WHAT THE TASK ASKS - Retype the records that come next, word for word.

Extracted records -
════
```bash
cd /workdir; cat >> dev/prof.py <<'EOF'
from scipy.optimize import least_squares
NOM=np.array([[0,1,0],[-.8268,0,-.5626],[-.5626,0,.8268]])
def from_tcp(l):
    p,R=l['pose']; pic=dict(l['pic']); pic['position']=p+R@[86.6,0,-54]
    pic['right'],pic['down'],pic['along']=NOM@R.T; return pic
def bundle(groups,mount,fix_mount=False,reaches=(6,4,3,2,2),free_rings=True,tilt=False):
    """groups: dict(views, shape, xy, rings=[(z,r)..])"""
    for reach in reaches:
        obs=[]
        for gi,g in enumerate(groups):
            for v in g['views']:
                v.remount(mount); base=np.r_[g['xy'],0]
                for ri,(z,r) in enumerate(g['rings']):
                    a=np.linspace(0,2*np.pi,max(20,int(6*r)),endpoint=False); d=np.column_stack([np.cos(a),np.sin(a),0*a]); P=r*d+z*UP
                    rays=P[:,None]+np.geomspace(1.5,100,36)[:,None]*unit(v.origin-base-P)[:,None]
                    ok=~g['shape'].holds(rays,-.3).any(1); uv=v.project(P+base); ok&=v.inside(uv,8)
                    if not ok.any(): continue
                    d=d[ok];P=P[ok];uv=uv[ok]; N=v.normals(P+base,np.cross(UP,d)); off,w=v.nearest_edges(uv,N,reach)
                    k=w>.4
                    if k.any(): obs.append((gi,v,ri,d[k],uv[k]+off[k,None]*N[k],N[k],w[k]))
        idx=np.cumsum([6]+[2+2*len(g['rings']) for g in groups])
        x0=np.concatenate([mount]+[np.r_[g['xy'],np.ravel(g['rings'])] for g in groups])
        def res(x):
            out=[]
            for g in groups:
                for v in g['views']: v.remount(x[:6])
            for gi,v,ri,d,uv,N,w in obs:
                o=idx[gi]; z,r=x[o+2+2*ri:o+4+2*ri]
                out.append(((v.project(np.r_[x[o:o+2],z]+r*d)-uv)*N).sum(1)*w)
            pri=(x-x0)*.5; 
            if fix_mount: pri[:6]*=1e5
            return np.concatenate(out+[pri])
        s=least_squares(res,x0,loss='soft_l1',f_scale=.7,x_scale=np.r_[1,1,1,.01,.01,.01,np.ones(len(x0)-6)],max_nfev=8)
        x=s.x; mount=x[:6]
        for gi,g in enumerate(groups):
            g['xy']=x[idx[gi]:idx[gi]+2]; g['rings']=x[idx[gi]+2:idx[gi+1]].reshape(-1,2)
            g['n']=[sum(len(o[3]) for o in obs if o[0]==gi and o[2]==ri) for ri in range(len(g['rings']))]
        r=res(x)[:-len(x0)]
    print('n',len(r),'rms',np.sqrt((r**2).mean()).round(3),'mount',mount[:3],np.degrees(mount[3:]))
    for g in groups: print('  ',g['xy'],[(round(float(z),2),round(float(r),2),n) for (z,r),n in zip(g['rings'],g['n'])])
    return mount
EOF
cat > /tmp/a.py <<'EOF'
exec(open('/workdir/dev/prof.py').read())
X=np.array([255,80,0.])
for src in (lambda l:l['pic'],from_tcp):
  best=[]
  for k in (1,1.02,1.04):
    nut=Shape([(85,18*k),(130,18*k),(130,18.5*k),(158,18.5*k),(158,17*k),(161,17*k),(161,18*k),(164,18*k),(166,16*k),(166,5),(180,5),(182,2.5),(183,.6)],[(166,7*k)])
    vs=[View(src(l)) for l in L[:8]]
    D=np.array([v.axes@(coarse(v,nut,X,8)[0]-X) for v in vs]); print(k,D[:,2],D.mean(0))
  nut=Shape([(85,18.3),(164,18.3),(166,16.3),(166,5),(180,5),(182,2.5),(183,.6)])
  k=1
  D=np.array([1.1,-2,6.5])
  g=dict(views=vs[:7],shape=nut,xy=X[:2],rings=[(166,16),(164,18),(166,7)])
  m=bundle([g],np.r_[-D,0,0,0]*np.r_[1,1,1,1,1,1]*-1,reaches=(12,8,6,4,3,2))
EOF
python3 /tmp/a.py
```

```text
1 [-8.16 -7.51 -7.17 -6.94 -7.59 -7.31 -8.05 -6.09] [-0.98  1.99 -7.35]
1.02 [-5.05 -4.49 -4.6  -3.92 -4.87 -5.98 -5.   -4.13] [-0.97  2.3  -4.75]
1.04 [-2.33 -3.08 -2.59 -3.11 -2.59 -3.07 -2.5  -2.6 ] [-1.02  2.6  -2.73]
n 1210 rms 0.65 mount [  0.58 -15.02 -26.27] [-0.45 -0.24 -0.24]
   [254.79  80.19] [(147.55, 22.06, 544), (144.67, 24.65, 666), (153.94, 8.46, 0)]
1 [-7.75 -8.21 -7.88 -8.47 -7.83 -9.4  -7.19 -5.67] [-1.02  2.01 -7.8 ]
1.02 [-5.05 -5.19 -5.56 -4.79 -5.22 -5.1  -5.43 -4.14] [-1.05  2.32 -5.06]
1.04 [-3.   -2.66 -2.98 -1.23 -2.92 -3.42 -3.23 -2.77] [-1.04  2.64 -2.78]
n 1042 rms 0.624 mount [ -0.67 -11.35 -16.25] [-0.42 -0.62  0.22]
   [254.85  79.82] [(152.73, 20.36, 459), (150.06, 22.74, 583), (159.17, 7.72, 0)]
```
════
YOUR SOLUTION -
```bash
cd /workdir; cat >> dev/prof.py <<'EOF'
from scipy.optimize import least_squares
NOM=np.array([[0,1,0],[-.8268,0,-.5626],[-.5626,0,.8268]])
def from_tcp(l):
    p,R=l['pose']; pic=dict(l['pic']); pic['position']=p+R@[86.6,0,-54]
    pic['right'],pic['down'],pic['along']=NOM@R.T; return pic
def bundle(groups,mount,fix_mount=False,reaches=(6,4,3,2,2),free_rings=True,tilt=False):
    """groups: dict(views, shape, xy, rings=[(z,r)..])"""
    for reach in reaches:
        obs=[]
        for gi,g in enumerate(groups):
            for v in g['views']:
                v.remount(mount); base=np.r_[g['xy'],0]
                for ri,(z,r) in enumerate(g['rings']):
                    a=np.linspace(0,2*np.pi,max(20,int(6*r)),endpoint=False); d=np.column_stack([np.cos(a),np.sin(a),0*a]); P=r*d+z*UP
                    rays=P[:,None]+np.geomspace(1.5,100,36)[:,None]*unit(v.origin-base-P)[:,None]
                    ok=~g['shape'].holds(rays,-.3).any(1); uv=v.project(P+base); ok&=v.inside(uv,8)
                    if not ok.any(): continue
                    d=d[ok];P=P[ok];uv=uv[ok]; N=v.normals(P+base,np.cross(UP,d)); off,w=v.nearest_edges(uv,N,reach)
                    k=w>.4
                    if k.any(): obs.append((gi,v,ri,d[k],uv[k]+off[k,None]*N[k],N[k],w[k]))
        idx=np.cumsum([6]+[2+2*len(g['rings']) for g in groups])
        x0=np.concatenate([mount]+[np.r_[g['xy'],np.ravel(g['rings'])] for g in groups])
        def res(x):
            out=[]
            for g in groups:
                for v in g['views']: v.remount(x[:6])
            for gi,v,ri,d,uv,N,w in obs:
                o=idx[gi]; z,r=x[o+2+2*ri:o+4+2*ri]
                out.append(((v.project(np.r_[x[o:o+2],z]+r*d)-uv)*N).sum(1)*w)
            pri=(x-x0)*.5; 
            if fix_mount: pri[:6]*=1e5
            return np.concatenate(out+[pri])
        s=least_squares(res,x0,loss='soft_l1',f_scale=.7,x_scale=np.r_[1,1,1,.01,.01,.01,np.ones(len(x0)-6)],max_nfev=8)
        x=s.x; mount=x[:6]
        for gi,g in enumerate(groups):
            g['xy']=x[idx[gi]:idx[gi]+2]; g['rings']=x[idx[gi]+2:idx[gi+1]].reshape(-1,2)
            g['n']=[sum(len(o[3]) for o in obs if o[0]==gi and o[2]==ri) for ri in range(len(g['rings']))]
        r=res(x)[:-len(x0)]
    print('n',len(r),'rms',np.sqrt((r**2).mean()).round(3),'mount',mount[:3],np.degrees(mount[3:]))
    for g in groups: print('  ',g['xy'],[(round(float(z),2),round(float(r),2),n) for (z,r),n in zip(g['rings'],g['n'])])
    return mount
EOF
cat > /tmp/a.py <<'EOF'
exec(open('/workdir/dev/prof.py').read())
X=np.array([255,80,0.])
for src in (lambda l:l['pic'],from_tcp):
  best=[]
  for k in (1,1.02,1.04):
    nut=Shape([(85,18*k),(130,18*k),(130,18.5*k),(158,18.5*k),(158,17*k),(161,17*k),(161,18*k),(164,18*k),(166,16*k),(166,5),(180,5),(182,2.5),(183,.6)],[(166,7*k)])
    vs=[View(src(l)) for l in L[:8]]
    D=np.array([v.axes@(coarse(v,nut,X,8)[0]-X) for v in vs]); print(k,D[:,2],D.mean(0))
  nut=Shape([(85,18.3),(164,18.3),(166,16.3),(166,5),(180,5),(182,2.5),(183,.6)])
  k=1
  D=np.array([1.1,-2,6.5])
  g=dict(views=vs[:7],shape=nut,xy=X[:2],rings=[(166,16),(164,18),(166,7)])
  m=bundle([g],np.r_[-D,0,0,0]*np.r_[1,1,1,1,1,1]*-1,reaches=(12,8,6,4,3,2))
EOF
python3 /tmp/a.py
```

```text
1 [-8.16 -7.51 -7.17 -6.94 -7.59 -7.31 -8.05 -6.09] [-0.98  1.99 -7.35]
1.02 [-5.05 -4.49 -4.6  -3.92 -4.87 -5.98 -5.   -4.13] [-0.97  2.3  -4.75]
1.04 [-2.33 -3.08 -2.59 -3.11 -2.59 -3.07 -2.5  -2.6 ] [-1.02  2.6  -2.73]
n 1210 rms 0.65 mount [  0.58 -15.02 -26.27] [-0.45 -0.24 -0.24]
   [254.79  80.19] [(147.55, 22.06, 544), (144.67, 24.65, 666), (153.94, 8.46, 0)]
1 [-7.75 -8.21 -7.88 -8.47 -7.83 -9.4  -7.19 -5.67] [-1.02  2.01 -7.8 ]
1.02 [-5.05 -5.19 -5.56 -4.79 -5.22 -5.1  -5.43 -4.14] [-1.05  2.32 -5.06]
1.04 [-3.   -2.66 -2.98 -1.23 -2.92 -3.42 -3.23 -2.77] [-1.04  2.64 -2.78]
n 1042 rms 0.624 mount [ -0.67 -11.35 -16.25] [-0.42 -0.62  0.22]
   [254.85  79.82] [(152.73, 20.36, 459), (150.06, 22.74, 583), (159.17, 7.72, 0)]
```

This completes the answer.